Aux Editions Mémoire du poète et critique littéraire Rodney Saint-Eloi, on lit à propos de la démarche de Frankétienne
« Co-fondateur du mouvement littéraire SPIRALISME, l’écrivain s’est acharné à travers ses nombreuses publications d’expression créole ou française à bousculer les limites du langage.
Son œuvre retrace de manière absolue l’aventure singulière de l’homme, du signe et de la création. Considéré comme l’un des plus grands écrivains de sa génération, Frankétienne, à travers l’imaginaire éclaté de son dire, donne à voir un univers possible/impossible où la vie, où la mort, la folie et la raison se disputent les espaces tourmentés du langage. »
Ce langage suscite beaucoup de réactions et de commentaires de la part des annalistes et historiens de la littérature et de l’art. L’auteur lui-même, dans une de ses interventions, relate ce qui suit :
« A force de vouloir dire, je ne suis devenu qu’une bouche hurlante. Je ne m’inquiète point de savoir ce que j’écris. Tout simplement j’écris parce qu’il le faut. Parce que j’étouffe. J’écris n’importe quoi.
N’importe comment. On l’appellera comme on voudra : roman, essai, poème, autobiographie, témoignage, récit, exercice de mémoire ou rien du tout. Moi, je ne sais même pas. Pourtant ce que j’écris ne m’est étranger. Personne ne parviendra à dire beaucoup plus qu’il n’aura vécu ».

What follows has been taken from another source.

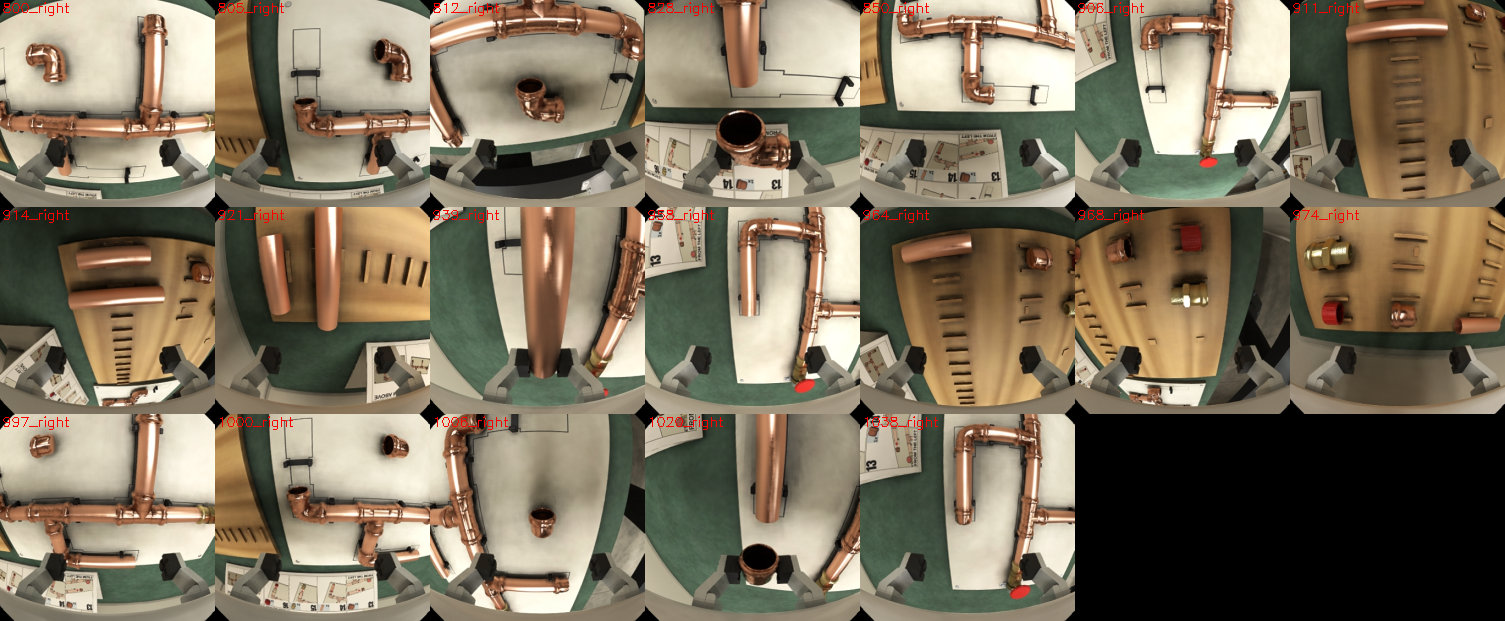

Pour finir, je ne peux m’empêcher de comparer Frankétienne à Ce
Victor Hugo. Roman, poésie, théâtre sans parler de peinture. Il est l’homme le plus universel de la littérature et de l’art en Haïti. Il y a apporté une écriture qui dérange, bouleverse et une lecture qui engendre la controverse et suscite des interprétations multiples. En ce sens, l’œuvre de Frankétienne est une offre généreuse, d’une richesse inouïe pour le théâtre haïtien. “ Dialogue des cyclones. Patois des pluies. Langage des tempêtes. Déroulement de la vie en spirale.